While it seems strategically sound, how did they all gather once they landed? It just seems like it would be incredibly difficult to try stay hidden from the enemy and still find your company. And if they did do the drop offs at night, how exactly was it that they all gathered without being detected?
Yes, they did. I believe the specific scene that Band of Brothers covered (I haven't actually watched it) would be the night time drop of June 5-6, 1944, preceding the D-Day Normandy Landings. The 82nd and 101st Airborne Divisions as well as Canadian 3rd and 5th Parachute Brigades and British 6th Airborne Division dropped in (on separate operations) on the night before the landings began. Their job was extremely perilous but vital: to disrupt German defenses, tie down a disproportionate number of German troops and delay German reinforcements for long enough to buy time so that the Allied beachheads would have the breathing space to neutralize shore defenses and establish a line of their own. The hours when infantry first splash on to the beaches are some of the riskiest in modern warfare: they lack heavy equipment, and they're in very slow, unarmoured sardine cans which have a tendency to sink at the slightest provocation.

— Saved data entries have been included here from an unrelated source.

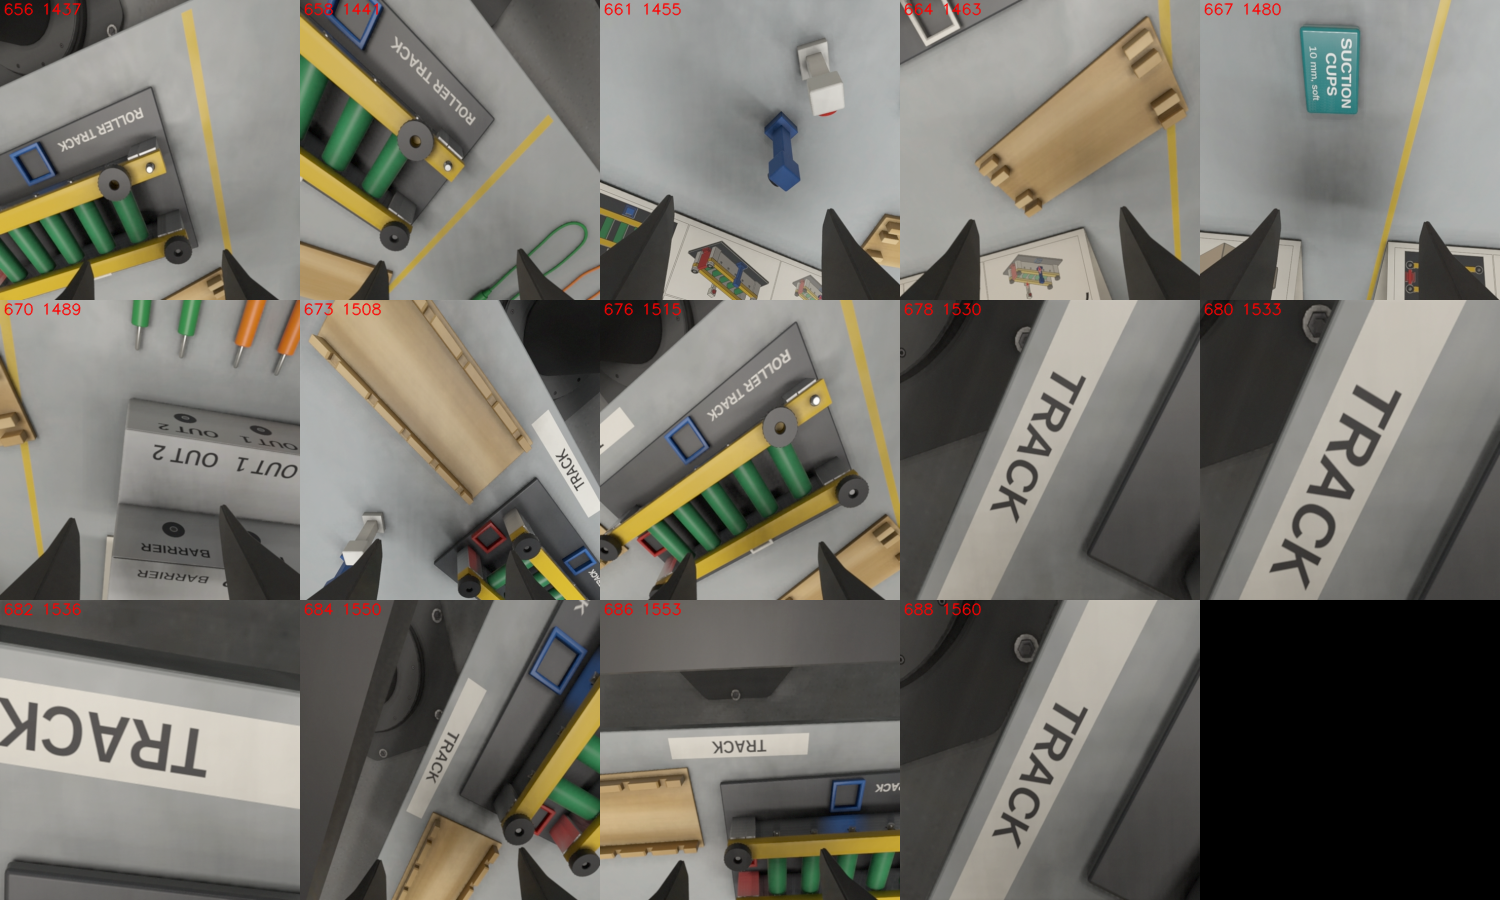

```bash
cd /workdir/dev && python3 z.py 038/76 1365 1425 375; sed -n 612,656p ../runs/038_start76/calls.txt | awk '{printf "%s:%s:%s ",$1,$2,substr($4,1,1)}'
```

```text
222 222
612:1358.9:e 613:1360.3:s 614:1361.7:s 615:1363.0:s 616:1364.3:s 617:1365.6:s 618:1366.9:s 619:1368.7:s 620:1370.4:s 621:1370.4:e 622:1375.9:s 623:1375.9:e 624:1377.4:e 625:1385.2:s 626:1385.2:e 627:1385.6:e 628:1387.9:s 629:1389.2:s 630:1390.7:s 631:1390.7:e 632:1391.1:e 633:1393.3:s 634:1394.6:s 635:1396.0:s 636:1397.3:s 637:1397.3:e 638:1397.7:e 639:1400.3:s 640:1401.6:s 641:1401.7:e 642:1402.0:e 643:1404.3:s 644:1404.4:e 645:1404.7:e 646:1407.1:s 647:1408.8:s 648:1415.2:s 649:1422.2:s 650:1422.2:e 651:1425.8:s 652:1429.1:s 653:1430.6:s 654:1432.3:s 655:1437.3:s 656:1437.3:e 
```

In order to drop accurately, 300 volunteers were formed into Pathfinder teams of 14-18 men. These troopers carried guidance equipment such as signaling lamps and Eureka short range transponding radar systems. These were fundamentally the same thing: electromagnetic wave emitters that gave a signal that units could lock in on to find their way to the LZ that the Pathfinders have secured, it's just radars had receiver units and lamps relied on the M1 Eyeball.
The Pathfinder drop on June 6th was a disaster. Several teams dropped miles off target from the intended DZ. One team had the plane with most of their equipment ditch early. Another dropped in a zone the Germans considered a likely landing spot and were too close to enemies to use visual indicators, and had to rely on radars only for guidance. The main Airborne waves were guided in in a frantic series of improvised signals. Their only advantage was that the surprised Germans were just as confused and in the dark about where the Pathfinders were.
The main waves of US paratroopers suffered their share of mishaps. Planes flying under radio silence, at night, in clouds and under fire broke formation, dropped their troops too low or too far, some into swamps and rivers where the soldiers drowned under the drag of their equipment, some with insufficient air time to slow down, breaking their legs. Between failed drops, nighttime confusion, failures in communication and German resistance, American paratroopers suffered over 50% casualties in the first week, much higher than possibly every other unit involved in the Normandy Landings.
So yes, it was incredibly difficult, and they had to fight their way anywhere basically from the moment they hit the ground. When you were detected was largely dependent on luck and the element of surprise. Them being detected was a feature, not a flaw, as Germans sent to deal with Paratroopers couldn't be firing on their infantry comrades.